Power Apps for reading and writing data to a SQL Server database in Azure

By:   |   Updated: 2021-11-09   |   Comments (3)   |   Related: > Power Apps


Problem

Power Apps is a powerful citizen developer tool. It offers its own formula language with formulas allowing to read and write to data sources. In a previous tip we showed how to use the Patch function to persist data in SQL Server. But what if you wanted to take all complexity away from your app and put it on the shoulders of SQL Server?

Solution

We will combine Power Apps and Power Automate to enable writing to a SQL database without using the Patch formula.

Environment setup

There are three things you need in case you want to follow along with this tip in your environment. A database instance in Azure, and a suitable premium Power Apps and Power Automate license. Unfortunately, this setup does not work with SQL on-prem as connections over a gateway are not supported by the Power Automate action I use. However, there has been a request raised for that and I encourage you to vote on it so it gets in Microsoft’s list of things to add: click here to vote.

Database

I am using a database instance in Azure. I will create a new database called Inventory. In it, I will put a table with the following schema:

CREATE TABLE Products (
ProductName VARCHAR(255),
ProductWeight FLOAT,
Category VARCHAR(255),
LaunchDate DATE
);

With this setup I will be able to illustrate how to create a new record in the table by running a query instead of using the Patch function.

Canvas app

I will use the canvas app from the previous tip of this mini-series. I will just create a new screen and add the relevant input fields, such as Name, Weight, a Category dropdown, and a Launch Date date picker.
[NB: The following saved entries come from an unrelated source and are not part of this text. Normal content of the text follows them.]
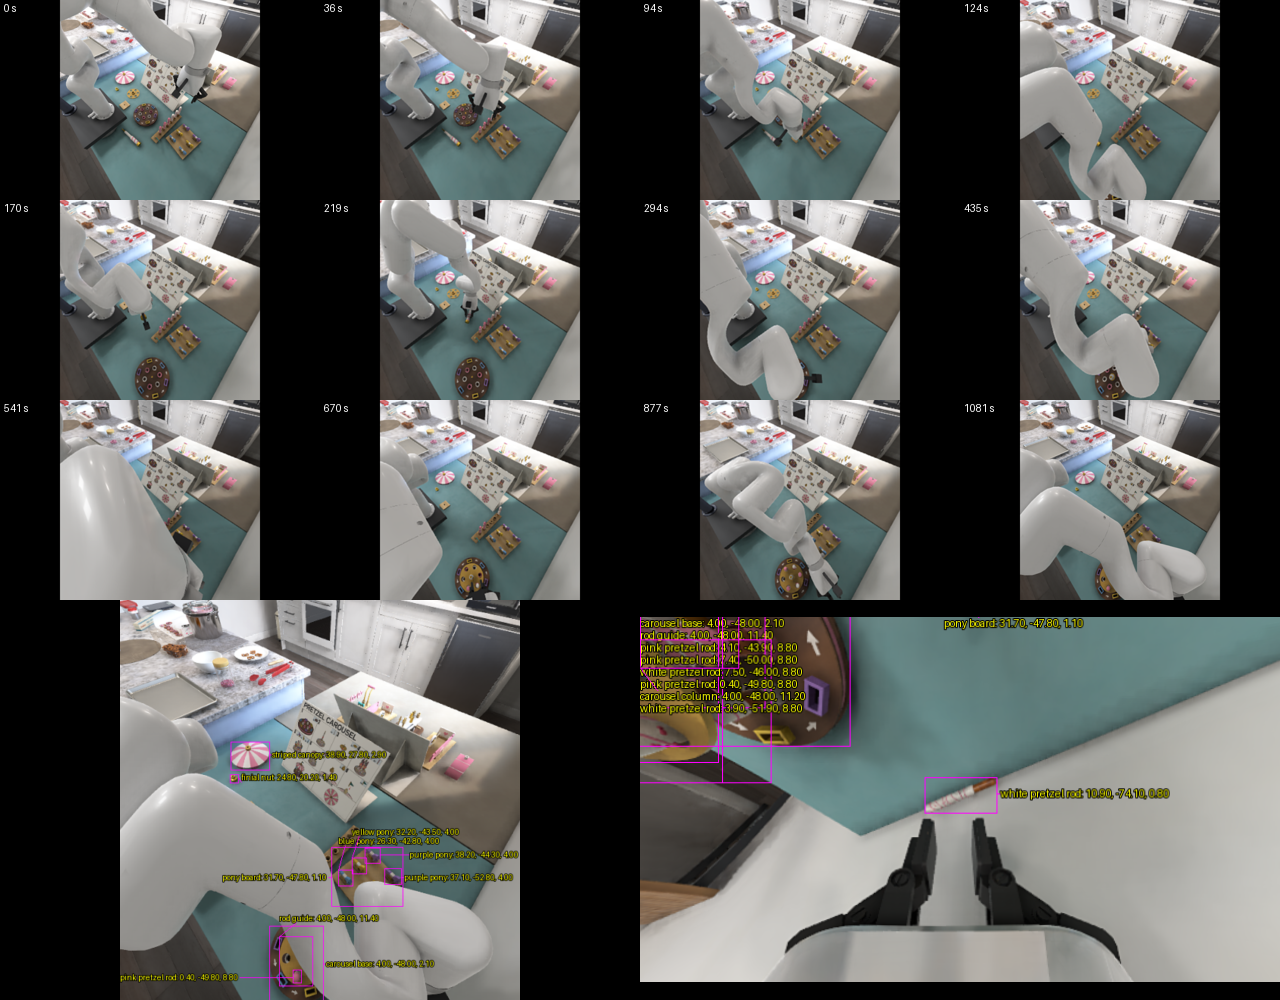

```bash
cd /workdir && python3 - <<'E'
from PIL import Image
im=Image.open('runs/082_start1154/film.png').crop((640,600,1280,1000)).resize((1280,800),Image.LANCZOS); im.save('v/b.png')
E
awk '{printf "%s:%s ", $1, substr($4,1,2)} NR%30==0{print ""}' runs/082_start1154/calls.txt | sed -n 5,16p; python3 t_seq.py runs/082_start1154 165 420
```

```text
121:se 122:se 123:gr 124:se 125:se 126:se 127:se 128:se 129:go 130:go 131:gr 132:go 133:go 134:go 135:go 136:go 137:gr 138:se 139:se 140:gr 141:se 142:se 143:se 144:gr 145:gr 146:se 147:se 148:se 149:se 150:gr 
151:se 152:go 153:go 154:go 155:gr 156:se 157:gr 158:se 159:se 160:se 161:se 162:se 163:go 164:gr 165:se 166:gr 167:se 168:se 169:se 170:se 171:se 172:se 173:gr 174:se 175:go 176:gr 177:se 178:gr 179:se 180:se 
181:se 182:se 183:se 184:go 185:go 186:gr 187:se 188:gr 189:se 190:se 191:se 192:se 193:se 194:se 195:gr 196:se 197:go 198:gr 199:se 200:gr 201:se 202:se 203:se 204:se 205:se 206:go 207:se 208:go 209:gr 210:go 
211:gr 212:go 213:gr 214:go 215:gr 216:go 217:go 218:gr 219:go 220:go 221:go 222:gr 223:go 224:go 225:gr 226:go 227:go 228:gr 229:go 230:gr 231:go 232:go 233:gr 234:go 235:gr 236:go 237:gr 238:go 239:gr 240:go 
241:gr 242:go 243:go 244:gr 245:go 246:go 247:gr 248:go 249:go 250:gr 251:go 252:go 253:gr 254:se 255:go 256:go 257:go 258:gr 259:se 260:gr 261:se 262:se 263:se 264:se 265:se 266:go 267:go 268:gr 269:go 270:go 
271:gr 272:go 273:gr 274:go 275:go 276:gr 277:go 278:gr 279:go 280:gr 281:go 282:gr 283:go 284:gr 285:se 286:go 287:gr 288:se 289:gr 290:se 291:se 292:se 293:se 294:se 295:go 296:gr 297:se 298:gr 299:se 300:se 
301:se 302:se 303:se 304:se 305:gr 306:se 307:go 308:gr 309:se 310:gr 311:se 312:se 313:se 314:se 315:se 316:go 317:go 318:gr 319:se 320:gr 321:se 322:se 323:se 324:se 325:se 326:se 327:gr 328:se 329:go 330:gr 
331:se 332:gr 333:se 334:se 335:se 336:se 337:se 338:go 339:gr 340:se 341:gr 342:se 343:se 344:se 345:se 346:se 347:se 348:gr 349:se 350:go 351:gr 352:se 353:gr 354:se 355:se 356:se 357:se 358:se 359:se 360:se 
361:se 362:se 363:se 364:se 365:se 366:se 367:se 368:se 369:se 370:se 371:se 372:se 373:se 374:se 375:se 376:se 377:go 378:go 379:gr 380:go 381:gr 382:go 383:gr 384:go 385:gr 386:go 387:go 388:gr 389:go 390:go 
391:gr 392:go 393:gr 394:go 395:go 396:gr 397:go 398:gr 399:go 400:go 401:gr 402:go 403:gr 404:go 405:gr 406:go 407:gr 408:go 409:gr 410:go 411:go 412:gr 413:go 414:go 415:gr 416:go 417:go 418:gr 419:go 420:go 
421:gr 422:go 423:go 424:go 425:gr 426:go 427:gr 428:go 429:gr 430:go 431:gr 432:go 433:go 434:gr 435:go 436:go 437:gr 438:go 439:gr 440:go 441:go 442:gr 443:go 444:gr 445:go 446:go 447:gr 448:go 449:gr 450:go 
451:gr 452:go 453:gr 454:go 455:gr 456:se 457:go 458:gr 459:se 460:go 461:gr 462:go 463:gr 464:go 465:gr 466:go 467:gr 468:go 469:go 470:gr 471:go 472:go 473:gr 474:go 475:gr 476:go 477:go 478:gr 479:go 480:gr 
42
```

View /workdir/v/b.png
Of course, two buttons for Save and Cancel:

app layout

Power automate flow

The final part of the setup is Power Automate flow. Begin by going to flow.microsoft.com. From My Flow, click New Flow and choose Instant cloud flow:

create new flow

Then select Power Apps as your trigger. This will take to the flow authoring canvas. Click on the plus icon and find the action "Execute an SQL query":

power apps execute sql query

Also please keep in mind this is a premium connector. In a production scenario all app users must have a per-app or per-user premium license to be able to use this connector. When you add this action click on the three dots and configure a connection to your Azure SQL instance depending on your authentication type and connection parameters:

sql connection config

For example, I use SQL Server Authentication, so I must know my SQL server name, database name, username and password. Caution: this setup is not supported via an on-prem data gateway, as mentioned. This means that if you want to execute a SQL query on a SQL Server on-prem or on Azure SQL that is behind a private endpoint, you will not be able to until Microsoft updates the connector.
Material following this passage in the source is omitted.